For these reasons, we conclude that the Planning Commission never reached a decision
on Applicant’s application for site plan approval, and that, therefore, Applicant’s proposal was
deemed approved 45 days after the Planning Commission closed its public hearing on the
proposal—that is, it was deemed approved on October 27, 2011. We therefore GRANT
Main St. Place, LLC (PC tie vote), No. 168-11-11 Vtec (EO on Cross-Mots for Summ. J.) (06-19-12) Pg. 5 of 5.

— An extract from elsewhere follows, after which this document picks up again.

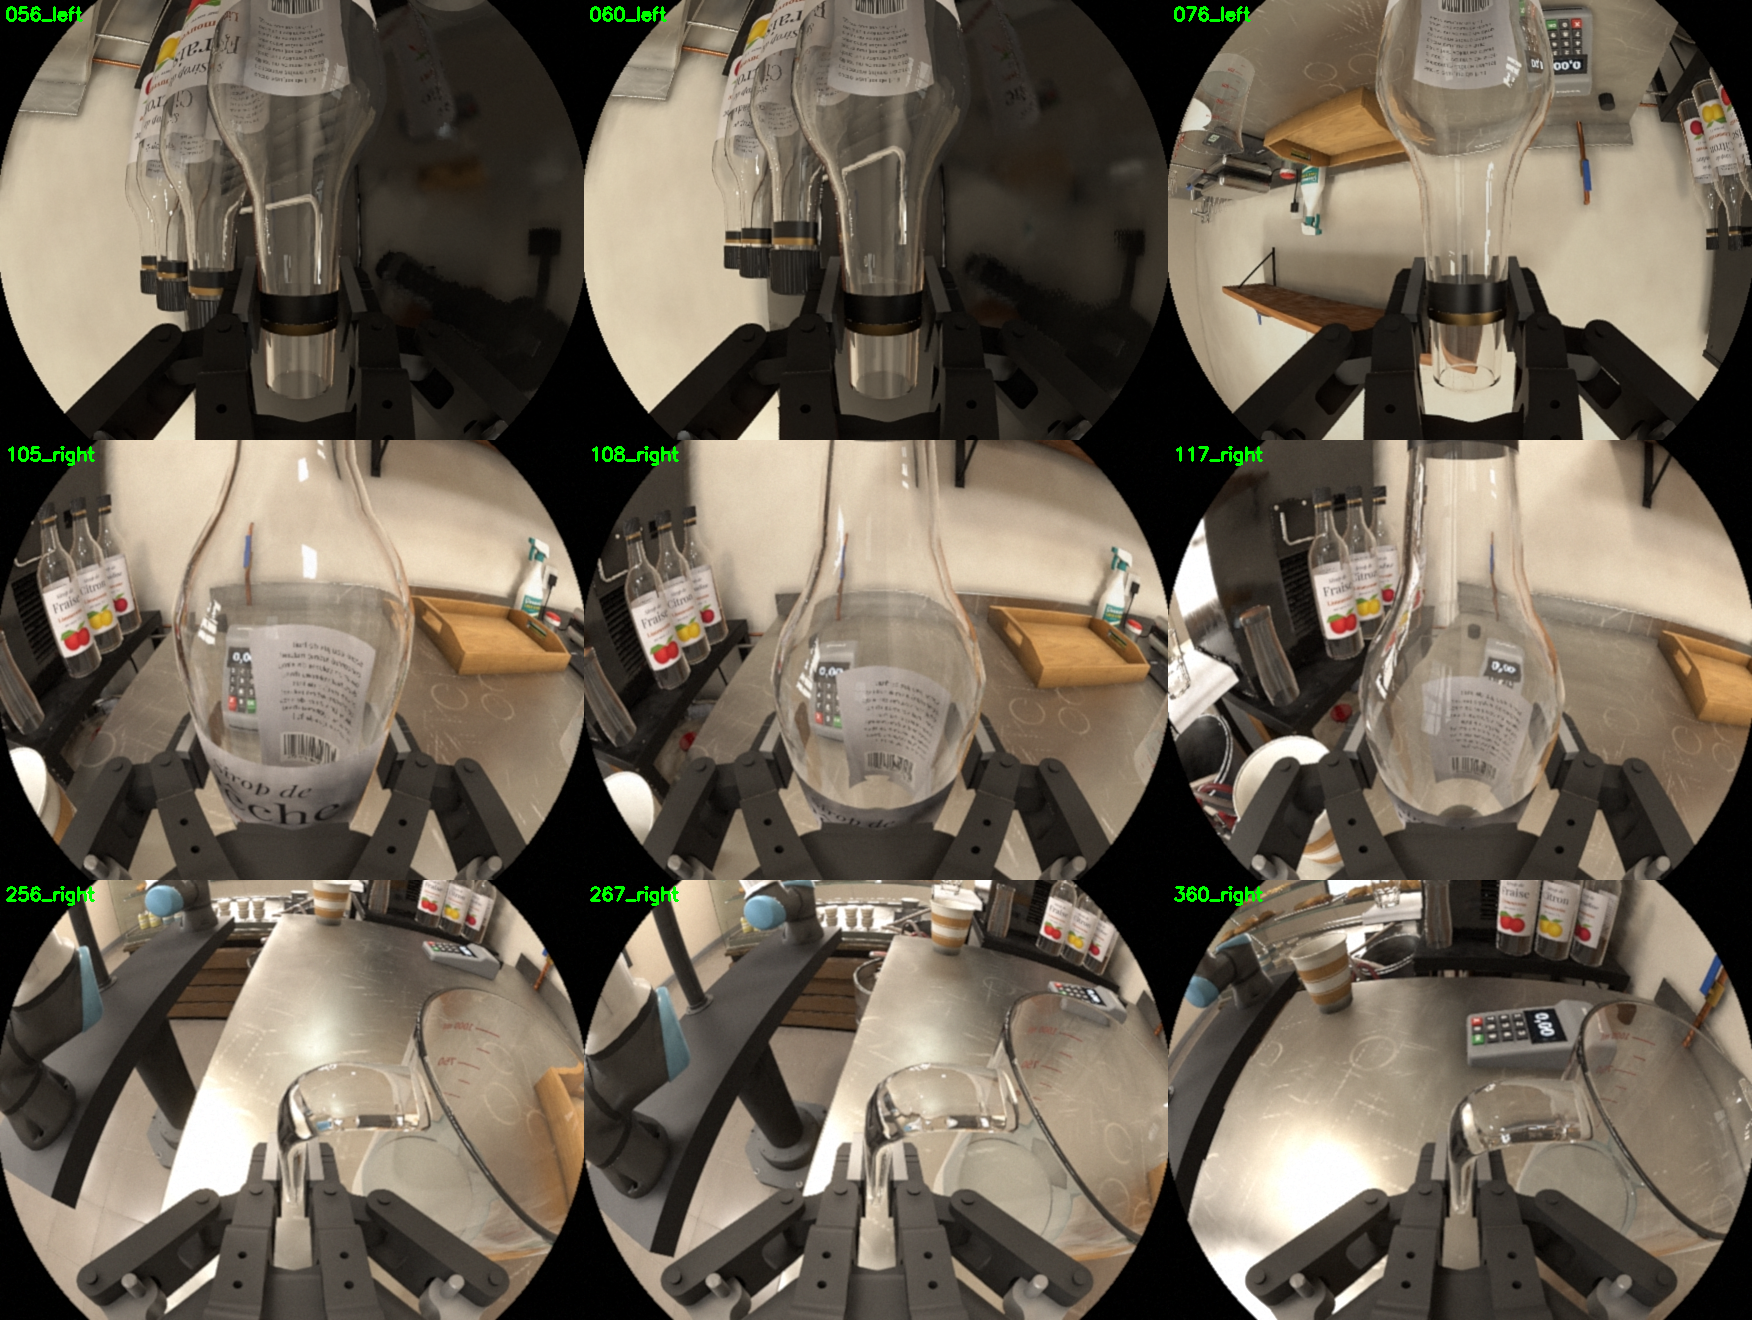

Applicant’s motion seeking summary judgment that its application was deemed approved and
DENY the Village’s cross-motion on this issue.
Conclusion
Although we conclude that Applicant’s application was deemed approved, these rulings
do not conclude the matter before us. Qualifying parties are entitled to appeal a deemed
approved decision of an appropriate municipal panel under 24 V.S.A § 4471(a), just as they can
appeal affirmatively rendered decisions. To hold otherwise would create a perverse incentive
for applicants to encourage delay in the proceedings of an appropriate municipal panel.
Generally, appeals from the decisions of municipal panels must be filed 30 days after the
date of the decision, and an additional 34 days is granted for subsequent cross-appeals.
V.R.E.C.P. 5(b), (f).3 Here, the Village’s notice of appeal was filed on November 15, 2011, within
thirty days of Applicant’s proposal becoming deemed approved, and Applicant’s cross-appeal
followed on November 29, 2011, also within the required time period.
Because the first Question from both Applicant’s and the Village’s Statement of
Questions is addressed by our resolution of the cross-motions for summary judgment, the only
Questions remaining for our review in Docket No. 168-11-11 Vtec are Question 2 from the
Applicant’s Statement of Questions and Questions 2 and 3 from the Village’s Statement of
Questions. The parties should prepare to address those legal issues at trial.
_________________________________________ June 19, 2012
Thomas S. Durkin, Judge Date
=============================================================================
Date copies sent to: ____________ Clerk's Initials _______
Copies sent to:
Jon T. Anderson, Attorney for Main Street Place, LLC
Paul S. Gilles, Attorney for Village of Derby Line
3Cross-appeals must be filed within 14 days after the original appellant files a statement of questions,
which is due 20 days after the original notice of appeal is filed. V.R.E.C.P. 5(b), (f).